Gazi Meclisimizi Çanakkale ruhuyla selamlıyorum” diyerek konuşmaya başlayan ve konuşması esnasında sık sık CHP Grubu Milletvekillerinden alkış alan CHP’li Bülent Öz, konuşmasını Çanakkale için kaleme aldığı şiiriyle tamamladı.
Çanakkale Milletvekili Bülent Öz ders niteliğindeki Meclis konuşmasında şunları ifade etti:
Üç gün sonra 18 Mart Çanakkale Deniz Zaferi’mizin yıl dönümü. Başta Anafartalar kahramanı Gazi Mustafa Kemal ATATÜRK olmak üzere, tüm şehitlerimizi rahmetle anıyorum.
UMARIZ BU YIL 18 MART’TA ÇANAKKALELİLERİN ALINMADIĞI BİR STADYUM KUTLAMASI YAPILMAZ
Çanakkaleliler olarak son yıllarda stadyumdaki 18 Mart törenlerine alınmasak da akşam fener alayında on binlerce Çanakkaleli hemşehrimizle birlikte Çanakkale ruhunu yaşatıyoruz.
Umuyoruz ki bu yıl ev sahibi Çanakkaleli hemşehrilerimin alınmadığı bir stadyum kutlaması yapılmaz.
ÇANAKKALE MİLLİ ONURUMUZDUR, NERELİ OLDUĞUNUZUN ÖNEMİ YOK, HERKES ÇANAKKALELİDİR
Değerli milletvekilleri, Çanakkale türküsü söylenince herkesin yüreği titrer. Kınalı kuzular, kadınlar tek yürek olmuş, “Çanakkale geçilmez.” dedirtmiştir.
Çanakkale, dünümüzün namusu, bugünümüzün onurudur. Herkes namusunu ve onurunu, Çanakkale kahramanlarının Çanakkale’yi ve yurdunu savunduğu gibi korur. O yüzden nereli olduğunuzun önemi yoktur, herkes Anafartalıdır, herkes Conkbayırlıdır.
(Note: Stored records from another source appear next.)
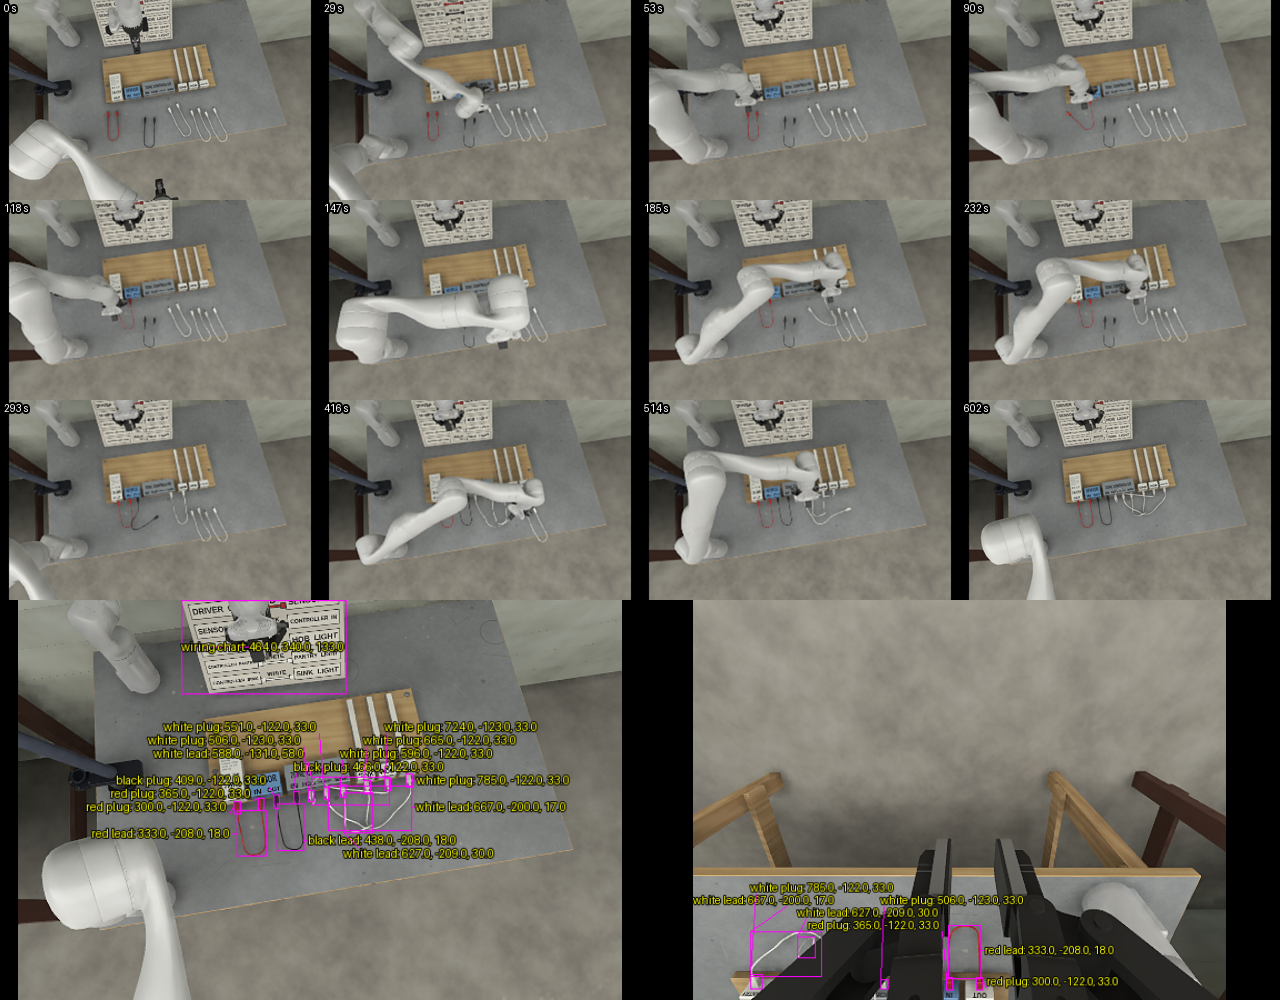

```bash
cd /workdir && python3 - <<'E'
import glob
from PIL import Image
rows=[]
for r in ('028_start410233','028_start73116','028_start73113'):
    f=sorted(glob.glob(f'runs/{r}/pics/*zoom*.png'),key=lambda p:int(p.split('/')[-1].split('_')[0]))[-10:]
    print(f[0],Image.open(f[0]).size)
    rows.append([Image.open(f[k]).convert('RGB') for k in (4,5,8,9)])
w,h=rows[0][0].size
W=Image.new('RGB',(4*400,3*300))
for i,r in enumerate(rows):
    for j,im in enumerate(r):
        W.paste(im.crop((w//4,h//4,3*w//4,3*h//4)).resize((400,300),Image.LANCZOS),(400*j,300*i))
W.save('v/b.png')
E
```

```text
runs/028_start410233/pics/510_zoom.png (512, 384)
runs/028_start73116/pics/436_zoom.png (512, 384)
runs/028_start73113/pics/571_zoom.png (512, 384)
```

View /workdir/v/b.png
ŞEHİTLERİMİZE BORCUMUZU ANCAK ÇAĞDAŞ BİR TÜRKİYE İLE ÖDEYEBİLİRİZ, DİL UZATARAK DEĞİL
Çanakkale, ön söz, son söz, en güzel sözdür. Dün esaret ile tutsaklığa “Dur.” diyenlerin dileği, bugün Atatürk’ün izinde çağdaş Türkiye’dir.
Hatıramızı ve hafızamızı yenileyelim, düşünelim. Gelibolu Yarımadası’nda bir bedel vardı. O, çileydi, candı, kandı; ödendi. Anafartalar’da, Conkbayırı’nda bedel ödeyenler vardı; onlar, gazi, şehit ve kahramanlardı, atalarımızdı.
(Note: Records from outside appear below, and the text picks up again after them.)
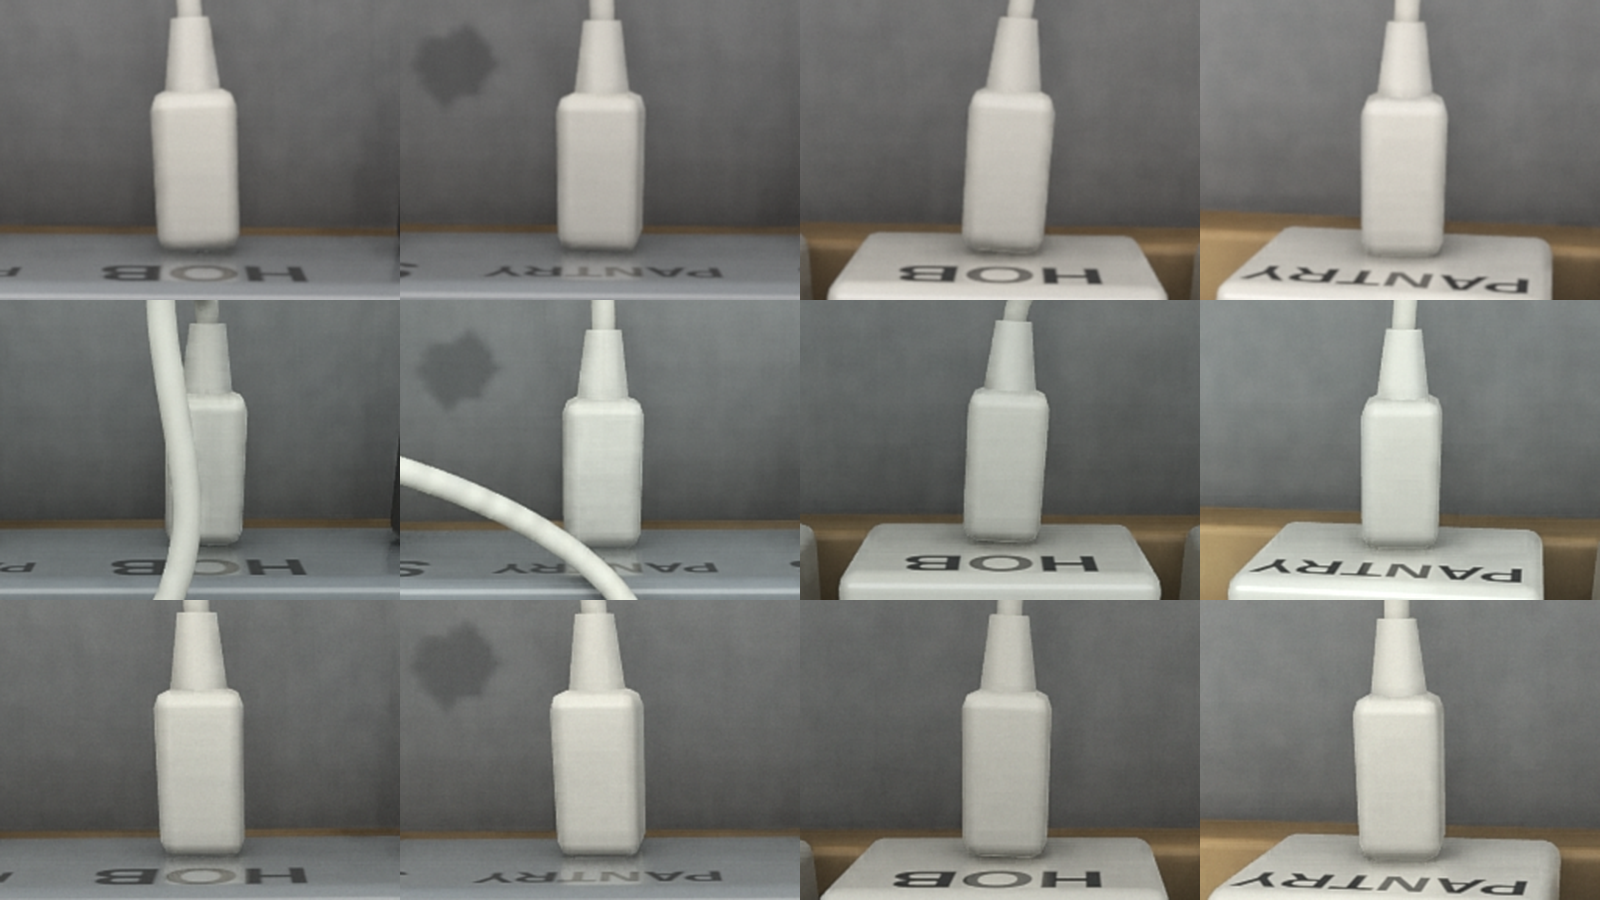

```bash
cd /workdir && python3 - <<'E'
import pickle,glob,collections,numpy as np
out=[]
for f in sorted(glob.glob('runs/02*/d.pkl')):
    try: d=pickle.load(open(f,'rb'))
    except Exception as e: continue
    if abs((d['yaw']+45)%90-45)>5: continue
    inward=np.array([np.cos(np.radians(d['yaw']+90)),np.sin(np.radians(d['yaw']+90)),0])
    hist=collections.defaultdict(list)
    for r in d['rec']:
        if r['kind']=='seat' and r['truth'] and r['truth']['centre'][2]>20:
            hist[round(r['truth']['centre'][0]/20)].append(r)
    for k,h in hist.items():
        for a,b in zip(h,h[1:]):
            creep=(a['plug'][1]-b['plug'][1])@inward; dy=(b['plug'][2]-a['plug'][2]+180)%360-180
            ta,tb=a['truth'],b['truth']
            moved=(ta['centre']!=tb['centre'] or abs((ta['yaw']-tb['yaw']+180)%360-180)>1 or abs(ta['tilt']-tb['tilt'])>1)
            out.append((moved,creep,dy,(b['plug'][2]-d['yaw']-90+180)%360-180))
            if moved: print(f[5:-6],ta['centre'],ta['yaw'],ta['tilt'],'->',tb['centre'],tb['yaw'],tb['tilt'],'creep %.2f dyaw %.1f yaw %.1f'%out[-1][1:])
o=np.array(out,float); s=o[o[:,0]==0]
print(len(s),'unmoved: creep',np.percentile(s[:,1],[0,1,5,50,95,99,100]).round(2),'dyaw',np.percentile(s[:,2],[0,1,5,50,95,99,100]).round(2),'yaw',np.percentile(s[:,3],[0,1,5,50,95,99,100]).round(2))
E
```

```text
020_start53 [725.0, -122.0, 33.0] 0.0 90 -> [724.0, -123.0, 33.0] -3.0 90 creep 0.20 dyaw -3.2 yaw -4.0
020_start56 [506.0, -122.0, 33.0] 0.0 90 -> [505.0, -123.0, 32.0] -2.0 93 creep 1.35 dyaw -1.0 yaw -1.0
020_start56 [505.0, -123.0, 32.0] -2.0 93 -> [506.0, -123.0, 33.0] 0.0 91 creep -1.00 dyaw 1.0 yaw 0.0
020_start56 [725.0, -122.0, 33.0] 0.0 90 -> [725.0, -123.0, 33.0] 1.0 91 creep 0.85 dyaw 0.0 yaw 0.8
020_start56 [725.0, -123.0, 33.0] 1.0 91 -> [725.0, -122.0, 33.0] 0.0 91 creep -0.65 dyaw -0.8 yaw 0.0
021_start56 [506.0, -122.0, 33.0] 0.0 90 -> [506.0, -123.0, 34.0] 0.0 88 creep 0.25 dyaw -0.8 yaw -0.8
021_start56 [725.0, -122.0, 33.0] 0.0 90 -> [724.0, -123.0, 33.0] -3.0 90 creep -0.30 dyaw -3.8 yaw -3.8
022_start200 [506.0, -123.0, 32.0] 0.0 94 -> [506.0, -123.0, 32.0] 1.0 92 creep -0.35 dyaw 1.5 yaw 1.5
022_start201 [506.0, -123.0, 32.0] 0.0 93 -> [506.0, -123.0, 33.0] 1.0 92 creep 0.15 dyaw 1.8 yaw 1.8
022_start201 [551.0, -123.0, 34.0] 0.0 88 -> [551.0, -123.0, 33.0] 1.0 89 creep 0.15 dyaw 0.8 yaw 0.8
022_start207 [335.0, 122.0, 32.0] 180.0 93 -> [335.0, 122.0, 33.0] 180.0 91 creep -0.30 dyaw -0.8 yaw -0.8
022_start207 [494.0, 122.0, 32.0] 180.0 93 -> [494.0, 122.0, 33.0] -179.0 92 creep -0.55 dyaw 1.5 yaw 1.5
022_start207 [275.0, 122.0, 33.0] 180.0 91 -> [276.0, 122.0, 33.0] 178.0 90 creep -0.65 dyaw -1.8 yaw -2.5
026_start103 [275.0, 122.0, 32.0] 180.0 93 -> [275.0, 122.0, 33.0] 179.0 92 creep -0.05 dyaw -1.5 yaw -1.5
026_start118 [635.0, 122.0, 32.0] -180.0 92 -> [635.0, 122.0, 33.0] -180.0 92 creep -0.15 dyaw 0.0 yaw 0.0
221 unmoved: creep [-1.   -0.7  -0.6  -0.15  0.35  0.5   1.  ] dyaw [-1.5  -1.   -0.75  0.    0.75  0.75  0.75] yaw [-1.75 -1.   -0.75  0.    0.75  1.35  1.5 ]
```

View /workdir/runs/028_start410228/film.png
Bugün Çanakkale’de vatanımız için şehit olmuş, toprak olmuş insanlara borcumuz var. Bu borcu, ülkemizi çağdaş yarınlara ulaştırarak ödeyebiliriz, dil uzatarak değil.
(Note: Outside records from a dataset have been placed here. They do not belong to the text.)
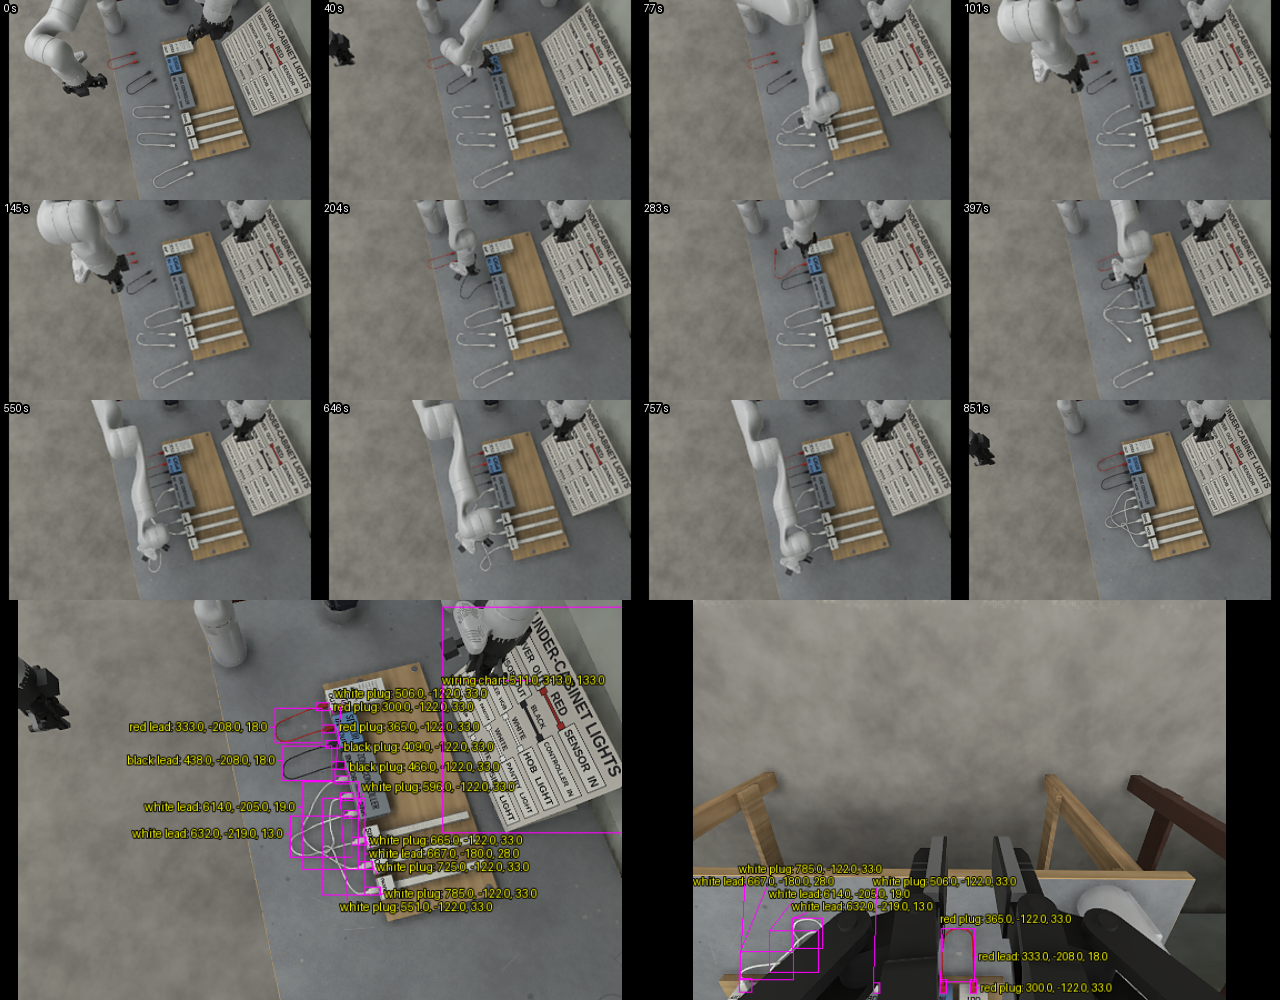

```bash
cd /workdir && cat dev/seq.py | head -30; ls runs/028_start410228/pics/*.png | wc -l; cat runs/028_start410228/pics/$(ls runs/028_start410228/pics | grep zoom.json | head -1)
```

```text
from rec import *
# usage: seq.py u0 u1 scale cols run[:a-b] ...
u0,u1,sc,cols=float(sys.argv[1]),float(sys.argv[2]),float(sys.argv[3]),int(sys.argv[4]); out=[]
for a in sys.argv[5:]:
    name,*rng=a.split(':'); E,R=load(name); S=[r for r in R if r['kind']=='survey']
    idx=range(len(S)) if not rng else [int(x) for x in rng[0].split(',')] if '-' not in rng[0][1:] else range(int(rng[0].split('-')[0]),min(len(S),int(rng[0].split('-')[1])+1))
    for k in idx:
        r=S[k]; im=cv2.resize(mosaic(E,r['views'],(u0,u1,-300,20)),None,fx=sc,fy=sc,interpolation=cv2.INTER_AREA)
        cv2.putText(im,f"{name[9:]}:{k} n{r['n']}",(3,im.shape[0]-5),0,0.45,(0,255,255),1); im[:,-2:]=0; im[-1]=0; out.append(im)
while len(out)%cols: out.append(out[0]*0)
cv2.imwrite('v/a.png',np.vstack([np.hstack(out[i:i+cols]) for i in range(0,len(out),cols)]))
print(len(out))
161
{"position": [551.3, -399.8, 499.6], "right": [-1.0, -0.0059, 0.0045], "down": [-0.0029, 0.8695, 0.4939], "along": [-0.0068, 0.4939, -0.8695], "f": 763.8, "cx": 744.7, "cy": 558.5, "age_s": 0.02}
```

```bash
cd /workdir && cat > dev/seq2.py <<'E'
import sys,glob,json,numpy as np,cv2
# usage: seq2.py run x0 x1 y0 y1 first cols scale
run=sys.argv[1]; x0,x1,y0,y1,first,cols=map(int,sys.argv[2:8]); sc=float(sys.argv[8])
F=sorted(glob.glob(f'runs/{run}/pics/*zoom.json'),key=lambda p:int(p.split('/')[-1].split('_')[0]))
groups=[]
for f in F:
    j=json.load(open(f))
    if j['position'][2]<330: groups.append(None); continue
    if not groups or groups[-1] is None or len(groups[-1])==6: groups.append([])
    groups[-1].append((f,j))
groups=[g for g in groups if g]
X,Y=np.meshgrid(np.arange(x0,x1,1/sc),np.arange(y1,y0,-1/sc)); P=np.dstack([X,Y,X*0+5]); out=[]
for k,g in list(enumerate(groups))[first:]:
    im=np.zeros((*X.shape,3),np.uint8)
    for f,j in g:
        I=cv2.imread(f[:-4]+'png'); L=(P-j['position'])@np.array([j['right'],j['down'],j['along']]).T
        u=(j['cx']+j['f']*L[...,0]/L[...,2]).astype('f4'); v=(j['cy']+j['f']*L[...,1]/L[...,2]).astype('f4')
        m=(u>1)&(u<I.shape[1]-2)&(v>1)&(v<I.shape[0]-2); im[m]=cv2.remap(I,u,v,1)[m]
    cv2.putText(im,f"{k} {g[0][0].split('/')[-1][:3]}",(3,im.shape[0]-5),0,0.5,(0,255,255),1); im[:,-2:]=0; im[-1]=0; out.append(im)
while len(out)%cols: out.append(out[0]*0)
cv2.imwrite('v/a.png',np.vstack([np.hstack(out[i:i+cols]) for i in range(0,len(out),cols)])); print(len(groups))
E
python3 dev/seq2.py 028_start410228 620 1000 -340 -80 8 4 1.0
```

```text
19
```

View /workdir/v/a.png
1915’TE BİR ÜNİVERSİTE GÖMÜLDÜ, 1992’DE 18 MART ÜNİVERSİTESİ OLARAK DOĞDU
Mustafa Kemal Atatürk, Çanakkale savaşları için “Biz Çanakkale’de bir darülfünun gömdük.” demişti. Şehit olan üniversiteli fidanlarımızı kastetmişti. İşte o fidanlar 77 yıl sonra Boğaz’ın karşı yakasında yeniden filizlendi.
1915’te Boğaz’ın bir yakasında bir üniversite gömülürken, 1992’de Boğaz’ın diğer yakasında 18 Mart Üniversitesi olarak doğdu. İşte o 18 Mart Üniversitesi şehitlerimizin ruhunu taşıyor.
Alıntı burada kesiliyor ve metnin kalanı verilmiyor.